I’m not saying we should learn everything (or much of anything!) about prayer from a redneck Okie like Garth Brooks (i’m a redneck Okie, if you’re offended), but there is truth to what he sings. So why does God not answer some of our prayers? Paul Miller explains it well-

If God is sovereign, then he is in control of all the details of my life. If he is loving, then he is going to be shaping the details of my life for my good. If he is all-wise, then he’s not going to do everything I want because I don’t know what I need. If he is patient, then he is going to take time to do all this. When we put these all together–God’s sovereignty, love, wisdom, and patience–we have a divine story… You can’t have a good story without tension and conflict, without things going wrong. Unanswered prayers create some of the tensions in the story God is weaving in our lives. When we realize this, we want to know what God is doing. What pattern is God weaving? If God is composing a story with our lives, then our lives are no longer static. We aren’t paralyzed by life; we can hope.

The next time you feel that God is not answering your prayers, remember that this may be an example of His creativity. This may be a time when He is creating tension in the story of your life. Come to grips with that. And then rest in the fact that He is weaving a pattern. He is not malicious. He is allowing tension and all the things to go wrong because He’s writing the story for your good and His glory. Get excited because the tension and conflict are a part of your story. And then start asking yourself, “What is God doing? What is He up to? He’s writing the story of my life and He’s up to something. I just have to wait with patience and hope to see how this works for my good and His glory. I can’t wait to see how the story turns out!”

You gotta love a God like that!

It’s Not Rocket Science


Do you struggle to pray? Of course you do. We all do. And that’s why I want to share with you something from Paul Miller’s book A Praying Life: Connecting with God in a Distracting World-

Here are seven simple suggestions for how you can spend time with your Father in the morning:

* Get to bed. What you do in the evening will shape your morning. The Hebrew notion of a day as the evening and morning (see Genesis 1) helps you plan for prayer. If you want to pray in the morning, then plan your evening so you don’t stay up too late. The evening and the morning are connected.

* Get up. Praying in bed is wonderful. In fact, the more you pray out of bed, the more you’ll pray in bed. But you’ll never develop a morning prayer in bed. Some of my richest prayer times are at night. I’ll wake up praying. But those prayer times only began to emerge because I got out of bed to pray.

* Get awake.

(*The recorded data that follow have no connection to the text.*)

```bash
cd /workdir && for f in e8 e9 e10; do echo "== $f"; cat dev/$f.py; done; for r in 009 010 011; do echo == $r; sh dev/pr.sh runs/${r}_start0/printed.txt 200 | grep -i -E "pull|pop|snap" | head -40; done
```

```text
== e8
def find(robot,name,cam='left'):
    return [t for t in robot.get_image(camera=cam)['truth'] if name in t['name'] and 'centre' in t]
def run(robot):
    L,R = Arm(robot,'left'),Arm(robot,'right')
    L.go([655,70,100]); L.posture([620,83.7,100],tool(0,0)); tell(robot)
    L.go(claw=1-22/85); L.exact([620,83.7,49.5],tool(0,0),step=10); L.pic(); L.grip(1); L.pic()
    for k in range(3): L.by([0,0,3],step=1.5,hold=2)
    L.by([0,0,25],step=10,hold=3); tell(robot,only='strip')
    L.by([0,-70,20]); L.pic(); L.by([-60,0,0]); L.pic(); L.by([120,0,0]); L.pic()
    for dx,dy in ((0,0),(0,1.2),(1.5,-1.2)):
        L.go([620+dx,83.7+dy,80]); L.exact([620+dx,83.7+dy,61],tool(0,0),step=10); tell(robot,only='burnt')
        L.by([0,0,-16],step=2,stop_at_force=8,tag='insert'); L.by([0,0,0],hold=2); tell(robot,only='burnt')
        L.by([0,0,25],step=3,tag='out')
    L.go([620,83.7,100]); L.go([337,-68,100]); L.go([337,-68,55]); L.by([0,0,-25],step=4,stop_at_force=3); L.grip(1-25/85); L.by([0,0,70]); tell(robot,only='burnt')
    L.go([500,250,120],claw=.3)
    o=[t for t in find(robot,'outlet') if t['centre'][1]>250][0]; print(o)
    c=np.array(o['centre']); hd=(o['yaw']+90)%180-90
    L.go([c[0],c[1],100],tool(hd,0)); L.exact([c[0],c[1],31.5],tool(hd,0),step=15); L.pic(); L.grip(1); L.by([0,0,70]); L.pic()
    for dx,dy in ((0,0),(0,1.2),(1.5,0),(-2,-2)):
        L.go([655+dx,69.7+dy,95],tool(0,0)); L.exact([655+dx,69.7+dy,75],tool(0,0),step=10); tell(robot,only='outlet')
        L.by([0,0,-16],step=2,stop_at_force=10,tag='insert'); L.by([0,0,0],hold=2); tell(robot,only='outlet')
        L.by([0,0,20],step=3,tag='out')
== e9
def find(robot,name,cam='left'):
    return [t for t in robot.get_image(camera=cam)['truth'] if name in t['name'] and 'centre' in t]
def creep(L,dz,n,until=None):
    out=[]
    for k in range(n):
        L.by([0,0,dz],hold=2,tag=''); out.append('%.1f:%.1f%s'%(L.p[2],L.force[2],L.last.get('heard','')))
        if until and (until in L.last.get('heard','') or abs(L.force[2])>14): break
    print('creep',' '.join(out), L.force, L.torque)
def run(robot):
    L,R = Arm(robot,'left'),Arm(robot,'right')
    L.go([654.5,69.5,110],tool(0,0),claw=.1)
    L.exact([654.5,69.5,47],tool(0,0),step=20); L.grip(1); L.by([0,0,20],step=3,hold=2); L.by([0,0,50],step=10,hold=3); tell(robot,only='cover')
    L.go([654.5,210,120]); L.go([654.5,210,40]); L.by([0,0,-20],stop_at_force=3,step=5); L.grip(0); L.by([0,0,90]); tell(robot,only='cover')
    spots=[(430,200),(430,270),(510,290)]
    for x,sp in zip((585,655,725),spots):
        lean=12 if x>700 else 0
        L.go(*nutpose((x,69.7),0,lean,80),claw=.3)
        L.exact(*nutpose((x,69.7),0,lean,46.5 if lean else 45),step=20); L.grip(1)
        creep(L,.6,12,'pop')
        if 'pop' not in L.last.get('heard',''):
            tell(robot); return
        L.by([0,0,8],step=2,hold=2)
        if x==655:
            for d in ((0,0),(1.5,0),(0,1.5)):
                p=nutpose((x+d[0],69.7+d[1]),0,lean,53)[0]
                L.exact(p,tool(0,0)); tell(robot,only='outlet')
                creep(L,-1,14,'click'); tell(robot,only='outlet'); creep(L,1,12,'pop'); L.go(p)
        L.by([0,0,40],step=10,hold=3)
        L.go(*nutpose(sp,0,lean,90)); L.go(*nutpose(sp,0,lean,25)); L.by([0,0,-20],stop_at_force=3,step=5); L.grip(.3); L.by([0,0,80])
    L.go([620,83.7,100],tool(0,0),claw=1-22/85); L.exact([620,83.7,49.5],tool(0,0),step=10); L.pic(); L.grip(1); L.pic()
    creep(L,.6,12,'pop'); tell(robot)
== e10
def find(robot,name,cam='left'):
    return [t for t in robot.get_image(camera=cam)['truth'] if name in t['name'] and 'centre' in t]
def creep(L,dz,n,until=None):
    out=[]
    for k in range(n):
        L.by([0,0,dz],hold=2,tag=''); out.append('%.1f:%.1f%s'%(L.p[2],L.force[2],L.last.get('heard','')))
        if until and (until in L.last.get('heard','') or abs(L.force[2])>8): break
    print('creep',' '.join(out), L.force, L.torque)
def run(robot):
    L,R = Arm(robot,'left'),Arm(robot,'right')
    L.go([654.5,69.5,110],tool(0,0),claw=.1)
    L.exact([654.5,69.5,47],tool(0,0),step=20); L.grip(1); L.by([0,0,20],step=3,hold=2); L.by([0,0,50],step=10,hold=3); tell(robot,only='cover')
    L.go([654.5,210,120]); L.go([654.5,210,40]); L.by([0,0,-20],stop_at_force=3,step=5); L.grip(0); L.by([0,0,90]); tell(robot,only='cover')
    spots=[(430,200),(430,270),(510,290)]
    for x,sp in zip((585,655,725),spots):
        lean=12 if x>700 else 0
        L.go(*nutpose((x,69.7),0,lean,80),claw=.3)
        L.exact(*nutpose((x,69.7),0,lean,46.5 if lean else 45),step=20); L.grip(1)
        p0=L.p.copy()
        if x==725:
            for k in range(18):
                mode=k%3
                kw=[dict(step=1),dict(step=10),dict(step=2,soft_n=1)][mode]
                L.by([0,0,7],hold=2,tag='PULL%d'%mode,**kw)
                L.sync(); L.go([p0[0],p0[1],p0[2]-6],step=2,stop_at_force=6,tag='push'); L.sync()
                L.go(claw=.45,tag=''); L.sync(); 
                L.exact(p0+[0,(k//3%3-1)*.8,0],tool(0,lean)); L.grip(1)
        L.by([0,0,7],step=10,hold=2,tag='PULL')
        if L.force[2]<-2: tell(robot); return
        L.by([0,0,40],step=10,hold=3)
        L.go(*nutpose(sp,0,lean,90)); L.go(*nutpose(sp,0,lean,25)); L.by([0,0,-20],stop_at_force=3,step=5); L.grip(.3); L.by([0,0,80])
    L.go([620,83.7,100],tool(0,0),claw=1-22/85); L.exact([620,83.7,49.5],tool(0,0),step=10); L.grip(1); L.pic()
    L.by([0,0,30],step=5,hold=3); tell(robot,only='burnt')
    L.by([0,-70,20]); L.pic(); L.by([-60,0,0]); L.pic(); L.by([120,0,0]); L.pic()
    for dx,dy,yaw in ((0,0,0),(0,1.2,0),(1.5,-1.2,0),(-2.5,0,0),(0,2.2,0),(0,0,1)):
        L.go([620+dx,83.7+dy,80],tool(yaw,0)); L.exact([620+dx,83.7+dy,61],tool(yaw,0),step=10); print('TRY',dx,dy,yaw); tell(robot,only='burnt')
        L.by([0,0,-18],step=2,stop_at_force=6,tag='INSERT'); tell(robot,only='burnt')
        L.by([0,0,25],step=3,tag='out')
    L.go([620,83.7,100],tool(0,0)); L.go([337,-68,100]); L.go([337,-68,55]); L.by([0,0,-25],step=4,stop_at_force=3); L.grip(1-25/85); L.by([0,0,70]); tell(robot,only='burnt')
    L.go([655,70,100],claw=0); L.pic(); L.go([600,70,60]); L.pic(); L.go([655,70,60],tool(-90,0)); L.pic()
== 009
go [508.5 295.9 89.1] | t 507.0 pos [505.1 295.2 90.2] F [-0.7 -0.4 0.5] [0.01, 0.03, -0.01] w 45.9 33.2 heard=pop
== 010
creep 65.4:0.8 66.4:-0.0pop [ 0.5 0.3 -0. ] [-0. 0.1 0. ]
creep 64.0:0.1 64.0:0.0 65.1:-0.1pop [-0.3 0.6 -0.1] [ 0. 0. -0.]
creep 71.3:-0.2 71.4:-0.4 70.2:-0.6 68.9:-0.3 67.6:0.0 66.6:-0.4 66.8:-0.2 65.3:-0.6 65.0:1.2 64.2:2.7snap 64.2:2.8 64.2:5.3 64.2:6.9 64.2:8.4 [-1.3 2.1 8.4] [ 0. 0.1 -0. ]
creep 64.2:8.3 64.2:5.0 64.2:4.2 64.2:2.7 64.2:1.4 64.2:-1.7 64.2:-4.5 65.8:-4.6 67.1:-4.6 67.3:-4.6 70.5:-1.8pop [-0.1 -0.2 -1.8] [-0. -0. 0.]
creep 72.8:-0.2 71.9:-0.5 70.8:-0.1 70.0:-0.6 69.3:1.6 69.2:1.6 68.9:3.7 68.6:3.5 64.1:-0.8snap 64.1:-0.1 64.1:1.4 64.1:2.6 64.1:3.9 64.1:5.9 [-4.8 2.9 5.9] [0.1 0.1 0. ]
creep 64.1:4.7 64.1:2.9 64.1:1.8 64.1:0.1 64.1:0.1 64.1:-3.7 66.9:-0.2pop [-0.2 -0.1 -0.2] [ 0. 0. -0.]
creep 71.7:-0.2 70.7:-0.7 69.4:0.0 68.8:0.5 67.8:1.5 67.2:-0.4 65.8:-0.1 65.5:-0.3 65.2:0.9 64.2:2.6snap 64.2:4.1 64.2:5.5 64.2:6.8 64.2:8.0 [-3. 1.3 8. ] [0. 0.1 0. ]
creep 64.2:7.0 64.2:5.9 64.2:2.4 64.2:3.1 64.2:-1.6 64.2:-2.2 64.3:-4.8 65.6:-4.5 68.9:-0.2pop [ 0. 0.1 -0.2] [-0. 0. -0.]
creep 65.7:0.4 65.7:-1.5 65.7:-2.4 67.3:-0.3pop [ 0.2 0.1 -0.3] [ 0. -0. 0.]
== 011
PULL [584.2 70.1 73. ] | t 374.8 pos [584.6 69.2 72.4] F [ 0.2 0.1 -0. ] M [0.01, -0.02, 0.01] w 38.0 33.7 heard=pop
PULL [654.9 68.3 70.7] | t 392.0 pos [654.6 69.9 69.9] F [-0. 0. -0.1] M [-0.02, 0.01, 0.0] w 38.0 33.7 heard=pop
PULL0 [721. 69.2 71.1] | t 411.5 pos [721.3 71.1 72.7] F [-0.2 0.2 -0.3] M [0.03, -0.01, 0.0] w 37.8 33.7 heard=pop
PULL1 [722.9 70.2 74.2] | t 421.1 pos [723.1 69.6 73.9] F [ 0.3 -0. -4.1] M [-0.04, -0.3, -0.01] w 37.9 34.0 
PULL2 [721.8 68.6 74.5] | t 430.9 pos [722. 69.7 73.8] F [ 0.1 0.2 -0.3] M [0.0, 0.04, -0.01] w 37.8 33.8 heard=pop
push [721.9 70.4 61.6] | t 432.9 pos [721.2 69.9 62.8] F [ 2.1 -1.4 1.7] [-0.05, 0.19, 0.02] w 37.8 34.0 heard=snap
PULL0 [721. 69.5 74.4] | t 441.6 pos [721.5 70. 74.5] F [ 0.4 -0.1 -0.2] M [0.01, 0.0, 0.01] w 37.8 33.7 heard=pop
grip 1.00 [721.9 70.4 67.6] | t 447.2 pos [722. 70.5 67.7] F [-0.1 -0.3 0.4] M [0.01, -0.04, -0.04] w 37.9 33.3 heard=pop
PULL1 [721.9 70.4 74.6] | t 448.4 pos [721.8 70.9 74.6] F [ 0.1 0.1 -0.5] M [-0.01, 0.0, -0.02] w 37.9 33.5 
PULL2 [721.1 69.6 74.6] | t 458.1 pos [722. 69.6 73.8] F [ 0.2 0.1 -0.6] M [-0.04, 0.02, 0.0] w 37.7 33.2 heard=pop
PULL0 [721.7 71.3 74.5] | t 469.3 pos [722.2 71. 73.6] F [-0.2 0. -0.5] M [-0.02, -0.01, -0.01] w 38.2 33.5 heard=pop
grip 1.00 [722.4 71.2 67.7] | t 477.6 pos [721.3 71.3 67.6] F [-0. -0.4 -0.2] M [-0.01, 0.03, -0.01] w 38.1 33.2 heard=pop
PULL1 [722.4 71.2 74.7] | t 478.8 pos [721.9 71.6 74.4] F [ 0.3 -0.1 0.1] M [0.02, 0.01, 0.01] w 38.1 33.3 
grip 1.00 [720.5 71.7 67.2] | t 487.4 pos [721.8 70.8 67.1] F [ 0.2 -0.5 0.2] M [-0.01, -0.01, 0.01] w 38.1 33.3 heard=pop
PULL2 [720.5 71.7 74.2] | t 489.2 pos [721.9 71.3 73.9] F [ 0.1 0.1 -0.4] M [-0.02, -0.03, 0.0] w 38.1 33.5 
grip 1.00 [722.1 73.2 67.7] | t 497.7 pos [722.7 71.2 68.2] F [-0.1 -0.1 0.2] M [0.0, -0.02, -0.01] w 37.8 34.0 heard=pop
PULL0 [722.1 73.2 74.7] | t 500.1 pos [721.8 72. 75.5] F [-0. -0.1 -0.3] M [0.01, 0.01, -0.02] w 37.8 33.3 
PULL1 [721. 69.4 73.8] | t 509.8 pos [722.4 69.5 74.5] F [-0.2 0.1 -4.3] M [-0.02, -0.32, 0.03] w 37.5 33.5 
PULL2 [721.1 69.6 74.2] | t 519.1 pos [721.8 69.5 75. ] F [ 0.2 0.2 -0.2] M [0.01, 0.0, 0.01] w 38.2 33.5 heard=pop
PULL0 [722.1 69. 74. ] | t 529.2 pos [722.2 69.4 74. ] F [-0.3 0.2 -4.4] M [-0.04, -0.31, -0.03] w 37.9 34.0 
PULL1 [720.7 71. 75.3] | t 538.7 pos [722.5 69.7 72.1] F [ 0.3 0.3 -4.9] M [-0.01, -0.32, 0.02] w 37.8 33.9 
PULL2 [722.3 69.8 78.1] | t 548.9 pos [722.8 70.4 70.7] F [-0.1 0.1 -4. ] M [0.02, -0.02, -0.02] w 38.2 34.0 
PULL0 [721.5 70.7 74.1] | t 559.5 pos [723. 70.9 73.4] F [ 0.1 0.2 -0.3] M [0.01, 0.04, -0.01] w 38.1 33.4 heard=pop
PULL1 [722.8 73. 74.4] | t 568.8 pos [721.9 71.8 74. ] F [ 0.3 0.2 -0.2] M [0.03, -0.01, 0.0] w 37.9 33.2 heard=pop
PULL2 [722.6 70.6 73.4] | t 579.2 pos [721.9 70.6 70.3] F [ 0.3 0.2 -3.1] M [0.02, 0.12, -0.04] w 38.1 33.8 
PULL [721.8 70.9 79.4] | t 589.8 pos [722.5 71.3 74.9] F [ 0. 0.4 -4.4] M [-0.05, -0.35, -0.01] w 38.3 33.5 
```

Maybe you need to make a pot of coffee first or take a shower.

* Get a quiet place. Maybe a room, a chair, or a place with a view. Or maybe you do better going for a walk. Make sure that no one can interrupt you.

* Get comfortable. Don’t feel like you have to pray on your knees. For years I was hindered from praying because I found it so uncomfortable to pray on my knees.

* Get going. Start with just five minutes. Start with a small goal that you can attain rather than something heroic. You’ll quickly find that the time will fly.

* Keep going. Consistency is more important than length. If you pray five minutes every day, then the length of time will slowly grow. You’ll look up and discover that twenty minutes have gone by. You’ll enjoy being with God. Jesus is so concerned about hanging in there with prayer that he tells “his disciples a parable to show them that they should always pray and not give up” (Luke 18:1, NIV).

I know Paul Miller’s suggestions for prayer aren’t rocket science, but they just might be the help you need to rekindle your prayer life.